Time to tone up governance



We must select persons of exceptional merit and integrity for all posts and services.

Successful working of the Constitution requires common understanding and concerted action in furtherance of the aims and objectives of the Constitution on the part of the three wings — legislature, executive and judiciary.

Secularism is a basic feature of the Constitution. In M.R. Balaji vs. State of Mysore, the question arose whether caste was a relevant factor for identification of backward classes. There were two possible views open to the court: (i) that identification of backward classes ought to be done without reference to caste as reliance on caste would perpetuate the caste system and militate against secularism and thereby defeat the objective of promoting fraternity among the people of India assuring the unity and integrity of the nation; or (ii) that ‘caste’ is a relevant factor in judging backwardness of certain sections as the occupations traditionally engaged in by members thereof are considered as inferior to others.



Missed opportunity

The court missed the great opportunity of preferring the first interpretation and rejecting the other. It could have put an end to caste-based reservations which have come to stay.

The issue came up again for consideration before a larger Bench of nine Judges in Indra Sawhney vs. Union of India. Justice Kuldip Singh summed up the rival arguments on the issue as follows: “Mr Ram Jethmalani appearing for the State of Bihar has advanced an extreme argument that the `class’ under Article 16(4) means ‘caste’. Mr P.P. Rao on the other hand vehemently argued that the Constitution of India, with secularism and equality of opportunity as its basic features, does not brook an argument of the type advanced by Mr Jethmalani. According to him caste is a closed door. It is not a path — even if it is — it is prohibited path under the Constitution.”

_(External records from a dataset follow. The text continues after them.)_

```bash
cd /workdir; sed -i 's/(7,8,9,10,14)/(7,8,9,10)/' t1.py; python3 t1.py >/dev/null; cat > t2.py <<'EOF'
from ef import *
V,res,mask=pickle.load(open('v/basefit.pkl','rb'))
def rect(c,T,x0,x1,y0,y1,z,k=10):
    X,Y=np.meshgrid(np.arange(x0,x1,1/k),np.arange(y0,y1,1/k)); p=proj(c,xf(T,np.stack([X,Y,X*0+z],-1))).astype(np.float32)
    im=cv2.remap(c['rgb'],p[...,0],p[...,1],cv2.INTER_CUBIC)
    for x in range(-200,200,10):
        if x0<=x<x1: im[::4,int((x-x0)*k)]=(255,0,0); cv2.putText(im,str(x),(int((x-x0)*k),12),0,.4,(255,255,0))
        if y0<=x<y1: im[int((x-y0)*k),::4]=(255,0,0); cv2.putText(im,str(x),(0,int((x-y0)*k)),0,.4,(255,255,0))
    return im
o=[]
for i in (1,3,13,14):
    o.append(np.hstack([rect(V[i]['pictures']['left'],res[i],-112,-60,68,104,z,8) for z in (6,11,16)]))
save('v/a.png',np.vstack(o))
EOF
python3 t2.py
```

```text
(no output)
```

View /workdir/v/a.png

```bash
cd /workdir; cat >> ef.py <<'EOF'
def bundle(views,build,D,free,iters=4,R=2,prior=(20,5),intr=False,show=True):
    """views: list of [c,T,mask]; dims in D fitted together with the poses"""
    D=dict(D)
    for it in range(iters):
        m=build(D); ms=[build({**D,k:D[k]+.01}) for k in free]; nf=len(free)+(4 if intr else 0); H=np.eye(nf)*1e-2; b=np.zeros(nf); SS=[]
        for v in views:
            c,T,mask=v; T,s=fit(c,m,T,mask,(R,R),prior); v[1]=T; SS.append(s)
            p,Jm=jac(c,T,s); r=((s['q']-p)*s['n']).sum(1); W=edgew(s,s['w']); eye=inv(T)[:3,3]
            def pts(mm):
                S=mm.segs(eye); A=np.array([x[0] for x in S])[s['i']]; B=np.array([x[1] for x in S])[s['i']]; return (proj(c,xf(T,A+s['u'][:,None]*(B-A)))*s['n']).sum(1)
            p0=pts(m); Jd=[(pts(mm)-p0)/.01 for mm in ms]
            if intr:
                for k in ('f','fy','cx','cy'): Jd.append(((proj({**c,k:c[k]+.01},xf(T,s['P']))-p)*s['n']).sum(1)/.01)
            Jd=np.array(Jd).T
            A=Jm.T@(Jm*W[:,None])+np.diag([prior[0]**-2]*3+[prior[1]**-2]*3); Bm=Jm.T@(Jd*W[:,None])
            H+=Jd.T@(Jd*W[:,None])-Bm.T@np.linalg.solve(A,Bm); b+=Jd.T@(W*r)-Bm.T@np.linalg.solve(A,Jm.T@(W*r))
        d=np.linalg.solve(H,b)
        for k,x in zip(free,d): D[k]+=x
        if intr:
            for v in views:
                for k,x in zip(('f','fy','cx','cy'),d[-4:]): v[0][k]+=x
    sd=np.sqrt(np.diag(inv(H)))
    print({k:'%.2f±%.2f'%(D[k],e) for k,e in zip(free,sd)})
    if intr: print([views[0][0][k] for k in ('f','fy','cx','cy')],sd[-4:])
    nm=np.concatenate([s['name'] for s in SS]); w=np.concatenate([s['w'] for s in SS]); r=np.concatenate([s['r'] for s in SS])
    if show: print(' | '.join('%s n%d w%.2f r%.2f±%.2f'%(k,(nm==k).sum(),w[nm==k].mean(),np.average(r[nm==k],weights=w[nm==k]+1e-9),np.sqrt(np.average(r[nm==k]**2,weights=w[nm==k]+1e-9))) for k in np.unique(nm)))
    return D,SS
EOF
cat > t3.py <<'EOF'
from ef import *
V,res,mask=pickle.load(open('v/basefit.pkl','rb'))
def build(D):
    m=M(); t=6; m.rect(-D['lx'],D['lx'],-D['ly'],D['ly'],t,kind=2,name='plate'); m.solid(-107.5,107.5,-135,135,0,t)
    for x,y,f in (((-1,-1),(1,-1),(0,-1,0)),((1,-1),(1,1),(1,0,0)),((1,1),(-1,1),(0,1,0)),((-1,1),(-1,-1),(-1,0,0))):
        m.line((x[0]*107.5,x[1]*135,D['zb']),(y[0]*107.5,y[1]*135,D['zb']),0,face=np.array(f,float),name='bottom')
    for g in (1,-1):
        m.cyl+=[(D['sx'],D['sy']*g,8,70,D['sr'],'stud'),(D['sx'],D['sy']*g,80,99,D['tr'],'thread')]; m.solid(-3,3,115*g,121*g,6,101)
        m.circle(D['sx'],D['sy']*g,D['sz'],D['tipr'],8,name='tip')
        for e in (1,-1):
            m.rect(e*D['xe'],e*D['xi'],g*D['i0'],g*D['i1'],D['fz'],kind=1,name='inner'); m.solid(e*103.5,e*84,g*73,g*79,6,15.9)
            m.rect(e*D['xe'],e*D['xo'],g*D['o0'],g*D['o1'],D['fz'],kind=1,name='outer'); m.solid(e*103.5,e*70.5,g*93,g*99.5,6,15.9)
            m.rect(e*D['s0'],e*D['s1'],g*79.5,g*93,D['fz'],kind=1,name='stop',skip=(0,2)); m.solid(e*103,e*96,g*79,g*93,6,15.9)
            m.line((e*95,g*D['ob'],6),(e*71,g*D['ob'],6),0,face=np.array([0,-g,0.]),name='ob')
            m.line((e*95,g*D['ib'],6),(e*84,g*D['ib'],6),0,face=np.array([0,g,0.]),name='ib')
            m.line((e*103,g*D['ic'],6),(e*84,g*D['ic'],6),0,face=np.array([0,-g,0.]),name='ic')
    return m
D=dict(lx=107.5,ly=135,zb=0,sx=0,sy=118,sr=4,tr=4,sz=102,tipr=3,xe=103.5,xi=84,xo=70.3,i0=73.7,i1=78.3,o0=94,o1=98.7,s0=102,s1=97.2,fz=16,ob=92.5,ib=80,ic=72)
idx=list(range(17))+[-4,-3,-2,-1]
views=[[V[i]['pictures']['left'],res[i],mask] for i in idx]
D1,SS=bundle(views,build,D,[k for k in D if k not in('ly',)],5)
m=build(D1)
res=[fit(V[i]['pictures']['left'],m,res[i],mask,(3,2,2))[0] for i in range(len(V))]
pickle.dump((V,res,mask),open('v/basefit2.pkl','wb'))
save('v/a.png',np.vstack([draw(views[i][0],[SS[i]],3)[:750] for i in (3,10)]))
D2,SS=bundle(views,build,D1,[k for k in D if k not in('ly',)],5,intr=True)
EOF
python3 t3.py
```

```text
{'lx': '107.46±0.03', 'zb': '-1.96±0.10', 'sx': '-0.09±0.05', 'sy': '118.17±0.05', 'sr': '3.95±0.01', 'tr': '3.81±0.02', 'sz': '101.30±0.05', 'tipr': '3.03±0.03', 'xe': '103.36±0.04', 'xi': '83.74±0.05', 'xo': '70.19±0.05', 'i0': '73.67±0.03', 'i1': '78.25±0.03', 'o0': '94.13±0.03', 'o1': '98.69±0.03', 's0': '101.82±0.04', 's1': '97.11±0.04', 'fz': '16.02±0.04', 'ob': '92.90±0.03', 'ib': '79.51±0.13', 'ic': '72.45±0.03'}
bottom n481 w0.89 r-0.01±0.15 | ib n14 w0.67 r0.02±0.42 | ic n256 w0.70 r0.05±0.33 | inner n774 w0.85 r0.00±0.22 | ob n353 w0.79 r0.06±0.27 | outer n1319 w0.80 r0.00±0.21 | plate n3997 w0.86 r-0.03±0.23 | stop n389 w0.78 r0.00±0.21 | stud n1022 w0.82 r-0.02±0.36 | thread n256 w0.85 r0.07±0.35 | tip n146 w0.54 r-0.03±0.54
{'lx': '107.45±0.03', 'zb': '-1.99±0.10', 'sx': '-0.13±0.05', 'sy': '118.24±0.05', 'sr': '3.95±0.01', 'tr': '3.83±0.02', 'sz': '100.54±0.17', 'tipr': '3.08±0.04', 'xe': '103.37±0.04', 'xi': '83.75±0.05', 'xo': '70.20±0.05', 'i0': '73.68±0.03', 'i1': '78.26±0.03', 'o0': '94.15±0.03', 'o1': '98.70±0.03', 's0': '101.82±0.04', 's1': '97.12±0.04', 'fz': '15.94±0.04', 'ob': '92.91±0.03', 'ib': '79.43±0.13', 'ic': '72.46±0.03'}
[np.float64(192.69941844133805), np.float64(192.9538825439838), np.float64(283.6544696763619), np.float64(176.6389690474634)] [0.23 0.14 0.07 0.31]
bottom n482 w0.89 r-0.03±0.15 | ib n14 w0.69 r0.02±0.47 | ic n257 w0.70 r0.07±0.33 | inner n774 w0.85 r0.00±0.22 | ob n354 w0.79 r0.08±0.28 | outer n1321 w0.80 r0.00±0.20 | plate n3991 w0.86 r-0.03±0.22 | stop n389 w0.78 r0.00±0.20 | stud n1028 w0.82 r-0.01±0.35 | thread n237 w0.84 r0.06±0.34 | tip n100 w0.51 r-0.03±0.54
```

Justices Kuldip Singh and R.M. Sahai wrote inspiring dissenting judgements, emphatically rejecting the contention that caste is a relevant factor for identification of backward classes under our secular Constitution. However, the majority of judges reiterated the view taken in M.R. Balaji and held that caste could be a route through which backward classes would be identified taking into consideration other relevant factors. They held that identification of backward classes either through castes or on the basis of occupation-cum-income without reference to caste is permissible and observed by way of illustration that “agricultural labourers, rickshaw-pullers/drivers, street-hawkers etc. may well qualify for being designated as backward classes.”

In Ashok Kumar Thakur v. Union of India, this writer once again tried his best to persuade the court to declare that identification of backward classes on the basis of occupation-cum-income without reference to caste would be consistent with the basic feature of secularism while identification through caste would be anti-secular. It was an attempt in vain. The court missed yet another opportunity of correcting itself.

Parliament’s inaction

Dr Rajendra Prasad mentioned in the Constituent Assembly that the Constitution has placed Public Service Commissions on an independent footing so that they may discharge their duties without being influenced by the executive. Five decades later, dealing with the Chairman of Bihar Public Service Commission, the Supreme Court pointed out that the chairman and members of the Public Service Commission are required to be selected on the basis of their merit, ability and suitability and they in turn are expected to be models themselves in their functioning”.

It is a matter of grave concern, that selections made by some State Public Service Commissions, Staff Selection Boards and other recruitment agencies have become suspicious in many states. Courts have set aside many a tainted selection. Corruption, nepotism, favouritism and political interference in the selection of candidates for public employment are on the increase. They have to be checked.

The Constitution is silent about the level of office to be held and the qualifications needed for the members. This silence is being exploited by unscrupulous politicians in power to pack the Commissions with pliable persons.

Several selections made by the Punjab Public Service Commission during the tenure of Ravinderpal Singh Sidhu as chairman were cancelled by the appointing authorities after criminal cases were registered against him for corruption following the recovery of Rs 16 crore from his and his relatives’ custody. Referring to him, Justice Dalveer Bhandari observed: “His clandestine activities and misdeeds reached the pinnacle of disgrace, ignominy, dishonour, degradation and humiliation. Perhaps, no one could have polluted the entire system in a greater measurei”. Parliament should fill the lacuna by appropriate legislation.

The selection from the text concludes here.